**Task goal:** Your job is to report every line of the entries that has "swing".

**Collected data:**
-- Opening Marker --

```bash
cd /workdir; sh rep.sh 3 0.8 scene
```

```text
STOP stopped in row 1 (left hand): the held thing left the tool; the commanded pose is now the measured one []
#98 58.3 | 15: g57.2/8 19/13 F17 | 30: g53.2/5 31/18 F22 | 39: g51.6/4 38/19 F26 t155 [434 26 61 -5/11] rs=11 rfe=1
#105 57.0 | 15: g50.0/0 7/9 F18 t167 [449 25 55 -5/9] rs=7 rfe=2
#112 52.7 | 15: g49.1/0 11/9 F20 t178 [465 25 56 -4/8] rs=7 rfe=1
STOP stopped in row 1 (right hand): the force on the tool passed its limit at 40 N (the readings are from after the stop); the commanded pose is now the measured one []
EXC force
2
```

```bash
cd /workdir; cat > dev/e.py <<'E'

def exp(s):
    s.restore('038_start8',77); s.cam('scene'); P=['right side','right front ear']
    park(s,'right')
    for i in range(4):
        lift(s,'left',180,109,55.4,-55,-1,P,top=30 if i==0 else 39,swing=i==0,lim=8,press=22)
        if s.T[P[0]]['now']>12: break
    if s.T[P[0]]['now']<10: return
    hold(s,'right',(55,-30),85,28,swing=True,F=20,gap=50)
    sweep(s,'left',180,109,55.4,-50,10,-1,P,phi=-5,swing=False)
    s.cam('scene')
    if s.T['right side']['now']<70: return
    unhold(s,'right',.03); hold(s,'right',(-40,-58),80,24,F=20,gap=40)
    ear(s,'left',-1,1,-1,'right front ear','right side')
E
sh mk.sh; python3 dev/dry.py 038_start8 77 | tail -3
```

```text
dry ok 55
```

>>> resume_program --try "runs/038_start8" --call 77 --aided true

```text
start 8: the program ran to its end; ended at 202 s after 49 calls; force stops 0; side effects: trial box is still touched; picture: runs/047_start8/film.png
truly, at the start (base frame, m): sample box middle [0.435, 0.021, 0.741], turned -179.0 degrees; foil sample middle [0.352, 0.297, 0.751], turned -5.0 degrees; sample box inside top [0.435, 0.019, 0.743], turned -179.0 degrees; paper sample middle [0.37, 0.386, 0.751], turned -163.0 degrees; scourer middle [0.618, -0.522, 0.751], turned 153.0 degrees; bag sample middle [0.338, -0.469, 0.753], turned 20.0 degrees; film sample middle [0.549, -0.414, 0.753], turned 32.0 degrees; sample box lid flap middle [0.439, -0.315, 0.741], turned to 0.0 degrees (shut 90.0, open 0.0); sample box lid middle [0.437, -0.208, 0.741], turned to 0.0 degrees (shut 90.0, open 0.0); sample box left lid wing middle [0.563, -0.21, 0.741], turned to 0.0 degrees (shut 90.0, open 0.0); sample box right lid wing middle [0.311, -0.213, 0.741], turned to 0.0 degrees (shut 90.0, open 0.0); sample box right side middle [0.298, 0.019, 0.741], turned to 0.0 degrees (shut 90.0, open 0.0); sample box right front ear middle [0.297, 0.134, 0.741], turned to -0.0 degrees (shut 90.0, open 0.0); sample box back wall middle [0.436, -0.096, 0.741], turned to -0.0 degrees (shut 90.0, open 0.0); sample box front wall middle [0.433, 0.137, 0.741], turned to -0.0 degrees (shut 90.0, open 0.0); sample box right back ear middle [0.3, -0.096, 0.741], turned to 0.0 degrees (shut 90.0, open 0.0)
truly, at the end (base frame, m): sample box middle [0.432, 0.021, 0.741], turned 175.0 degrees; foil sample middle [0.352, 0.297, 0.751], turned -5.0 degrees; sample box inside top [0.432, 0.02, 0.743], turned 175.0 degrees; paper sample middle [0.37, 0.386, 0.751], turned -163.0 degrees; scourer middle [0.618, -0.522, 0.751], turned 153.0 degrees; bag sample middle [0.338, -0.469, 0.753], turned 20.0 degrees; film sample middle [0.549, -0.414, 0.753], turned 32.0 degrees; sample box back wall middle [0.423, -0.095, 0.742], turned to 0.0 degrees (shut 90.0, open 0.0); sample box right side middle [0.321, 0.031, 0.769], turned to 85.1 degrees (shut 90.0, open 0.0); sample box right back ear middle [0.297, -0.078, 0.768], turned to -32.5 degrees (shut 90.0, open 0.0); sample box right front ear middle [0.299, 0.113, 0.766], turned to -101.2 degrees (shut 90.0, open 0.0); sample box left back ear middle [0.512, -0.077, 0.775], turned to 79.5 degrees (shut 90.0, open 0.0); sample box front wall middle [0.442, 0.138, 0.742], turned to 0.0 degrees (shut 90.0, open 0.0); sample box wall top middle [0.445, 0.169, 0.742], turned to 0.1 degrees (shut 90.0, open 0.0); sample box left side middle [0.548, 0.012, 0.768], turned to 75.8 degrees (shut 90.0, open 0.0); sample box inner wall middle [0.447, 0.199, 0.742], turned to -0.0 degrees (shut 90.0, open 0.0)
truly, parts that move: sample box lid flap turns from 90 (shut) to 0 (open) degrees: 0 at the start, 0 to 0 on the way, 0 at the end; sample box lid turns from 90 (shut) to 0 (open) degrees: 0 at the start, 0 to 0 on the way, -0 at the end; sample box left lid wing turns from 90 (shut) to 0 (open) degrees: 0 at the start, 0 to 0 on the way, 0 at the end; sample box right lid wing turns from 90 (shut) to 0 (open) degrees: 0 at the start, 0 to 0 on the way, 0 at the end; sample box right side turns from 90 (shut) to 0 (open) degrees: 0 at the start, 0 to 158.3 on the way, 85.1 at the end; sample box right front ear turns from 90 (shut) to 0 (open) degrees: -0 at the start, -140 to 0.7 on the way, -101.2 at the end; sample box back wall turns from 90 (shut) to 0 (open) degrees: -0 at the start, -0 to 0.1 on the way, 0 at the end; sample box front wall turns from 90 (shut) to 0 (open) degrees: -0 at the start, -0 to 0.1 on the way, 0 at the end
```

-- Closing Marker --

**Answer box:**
        lift(s,'left',180,109,55.4,-55,-1,P,top=30 if i==0 else 39,swing=i==0,lim=8,press=22)
    hold(s,'right',(55,-30),85,28,swing=True,F=20,gap=50)
    sweep(s,'left',180,109,55.4,-50,10,-1,P,phi=-5,swing=False)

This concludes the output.